Archive for October, 2008

Baby talk.

Max sidles over to me, and tells me, “Bisous, Mamawn.“ He grabs face as I lean down, giddy that he’s asking me for a kiss, and he plants one on my lips.  How fun it’s been, these last few months, to have my little guy toddle over to make requests demands, or just point out things in his little world.  Things that I don’t notice, like an airplane way up in the sky, so far away that I have to ask him to point it out to me. Or a fly in the room. “Bouche!” He means, “mouche!” but has trouble with the sounds of letters m and b.  Which also means, that while he’s eating meat, which he loves, he asks for “MORE BITE!” (sounds like ‘beat’), and my proper in-laws ignore it everytime.  I once told the in-laws about these bites all over Max’s face. Not knowing the French word for (insect) ‘bites’ I converted the long ‘I’ into a short I sound, using experimental French. My husband told me under his breath that I had just said that Max has ‘penises all over his face.”  Because my sense of humour is crass and immature, I laughed hard and couldn’t stop the giggles from resurfacing over and over, but they didn’t crack a smile. 

What a relief to know when he hurts - “Aiii! Pied!” or when he simply wants my hands, “mains?”  And when I don’t hear him, “MAINS!!!”  Most heartbreaking of all, is at night, when I lay him down on his newly adopted bed at his grandparent’s house - a regular big boy bed - and happily climbs under the comforter. He pats the pillow next to him with his whole palm and sleepily tells me in his tiny voice, “Maman dodo?”  It sounds like a question, but it’s a strong suggestion.

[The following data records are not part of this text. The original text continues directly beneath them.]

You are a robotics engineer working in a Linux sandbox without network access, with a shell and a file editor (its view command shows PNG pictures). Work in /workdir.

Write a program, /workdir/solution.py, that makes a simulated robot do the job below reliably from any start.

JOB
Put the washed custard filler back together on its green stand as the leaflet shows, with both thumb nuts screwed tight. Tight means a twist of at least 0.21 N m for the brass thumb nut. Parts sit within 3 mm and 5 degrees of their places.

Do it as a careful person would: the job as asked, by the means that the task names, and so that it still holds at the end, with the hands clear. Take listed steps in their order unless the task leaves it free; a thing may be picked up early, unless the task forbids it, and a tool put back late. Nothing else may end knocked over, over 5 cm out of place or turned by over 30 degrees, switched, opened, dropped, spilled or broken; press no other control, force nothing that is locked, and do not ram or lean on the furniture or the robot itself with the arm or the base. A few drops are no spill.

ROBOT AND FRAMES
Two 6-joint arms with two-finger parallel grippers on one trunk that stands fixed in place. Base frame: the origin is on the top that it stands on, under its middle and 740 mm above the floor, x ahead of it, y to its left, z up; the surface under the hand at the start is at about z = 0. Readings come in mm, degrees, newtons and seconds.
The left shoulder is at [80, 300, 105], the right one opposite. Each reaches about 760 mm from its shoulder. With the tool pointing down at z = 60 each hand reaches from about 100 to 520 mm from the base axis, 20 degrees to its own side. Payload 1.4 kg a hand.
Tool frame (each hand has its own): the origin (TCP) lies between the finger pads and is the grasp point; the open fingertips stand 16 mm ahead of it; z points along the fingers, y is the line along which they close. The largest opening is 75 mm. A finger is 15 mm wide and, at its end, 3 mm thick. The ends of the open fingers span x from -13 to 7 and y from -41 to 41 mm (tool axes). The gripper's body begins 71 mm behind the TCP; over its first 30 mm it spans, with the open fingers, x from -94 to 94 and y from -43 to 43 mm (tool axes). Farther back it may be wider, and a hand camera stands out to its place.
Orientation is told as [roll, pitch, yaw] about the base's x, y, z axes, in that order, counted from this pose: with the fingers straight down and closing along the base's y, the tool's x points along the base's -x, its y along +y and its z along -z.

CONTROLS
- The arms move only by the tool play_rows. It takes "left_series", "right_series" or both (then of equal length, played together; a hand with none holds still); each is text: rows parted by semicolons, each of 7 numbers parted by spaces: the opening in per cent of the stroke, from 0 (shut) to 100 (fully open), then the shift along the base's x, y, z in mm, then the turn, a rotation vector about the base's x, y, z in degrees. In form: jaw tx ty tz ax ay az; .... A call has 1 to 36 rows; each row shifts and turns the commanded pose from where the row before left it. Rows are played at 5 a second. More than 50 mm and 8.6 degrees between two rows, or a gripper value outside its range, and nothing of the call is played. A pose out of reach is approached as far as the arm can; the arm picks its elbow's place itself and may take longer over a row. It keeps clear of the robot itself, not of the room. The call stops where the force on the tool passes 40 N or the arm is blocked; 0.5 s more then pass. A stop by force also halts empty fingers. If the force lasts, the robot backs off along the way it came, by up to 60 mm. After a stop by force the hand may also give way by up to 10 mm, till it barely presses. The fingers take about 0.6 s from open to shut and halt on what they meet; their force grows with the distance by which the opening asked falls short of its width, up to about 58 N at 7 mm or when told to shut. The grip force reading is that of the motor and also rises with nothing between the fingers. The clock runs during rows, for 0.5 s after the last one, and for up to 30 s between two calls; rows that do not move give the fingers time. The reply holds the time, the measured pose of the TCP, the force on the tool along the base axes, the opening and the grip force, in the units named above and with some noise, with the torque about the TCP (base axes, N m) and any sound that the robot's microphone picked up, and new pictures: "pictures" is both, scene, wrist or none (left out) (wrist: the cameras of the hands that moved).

When I last counted the words that he uses in the right context, a little over 2 months ago, his vocabulary was over 100 words strong. Yes. I wrote them all down, thinking that there was maybe 30 or so, but found that list growing.  He’s at the beginning end of speaking in very simple phrases these days, combining nouns with verbs. Maman do-do? Baby do-do?  Avion a partir. Chien a partir.  I learned the word ,”plafond” -  ceiling  - from him, but it sounds more like, “Fafond!”  That’s what he tells his father when he wants to be held up high.  His vocabulary has grown substantially since then, and I’m discovering that he leans much more toward speaking French than in English. 

“Fafond!”

I am immigrant to France, who grew up in the US with parents who were immigrants.  I, was an immigrant to the US, as well.  While survival language is sometimes discussed as a difficult obstacle to hurdle when discussing immigrant hardships, communication amongst the family is not.    I do not share a primary language with the elders in my family - including my mother.   As a child, I preferred to speak English, understandably, because that was my environment.  Cultural gaps not withstanding, years of miscommunication, lack of communication and lack of the feel of a common language and vocabulary have driven wedges between us in my developmental years.   I worry that my relationship with my sons may suffer the same casualties.  I worry that they will be disinterested in their immigrant mom’s primary culture and primary language, much in the same way that I was as a child. Had we not been forced to translate our conversations from English to Chinese or Burmese, when I was younger, I may not speak either of these first languages today.

Proud of his progress? Very.  Disappointed? A little.   I’m hoping that, with my influence, Max will speak flawless English, but I want him to want to speak it, first and foremost.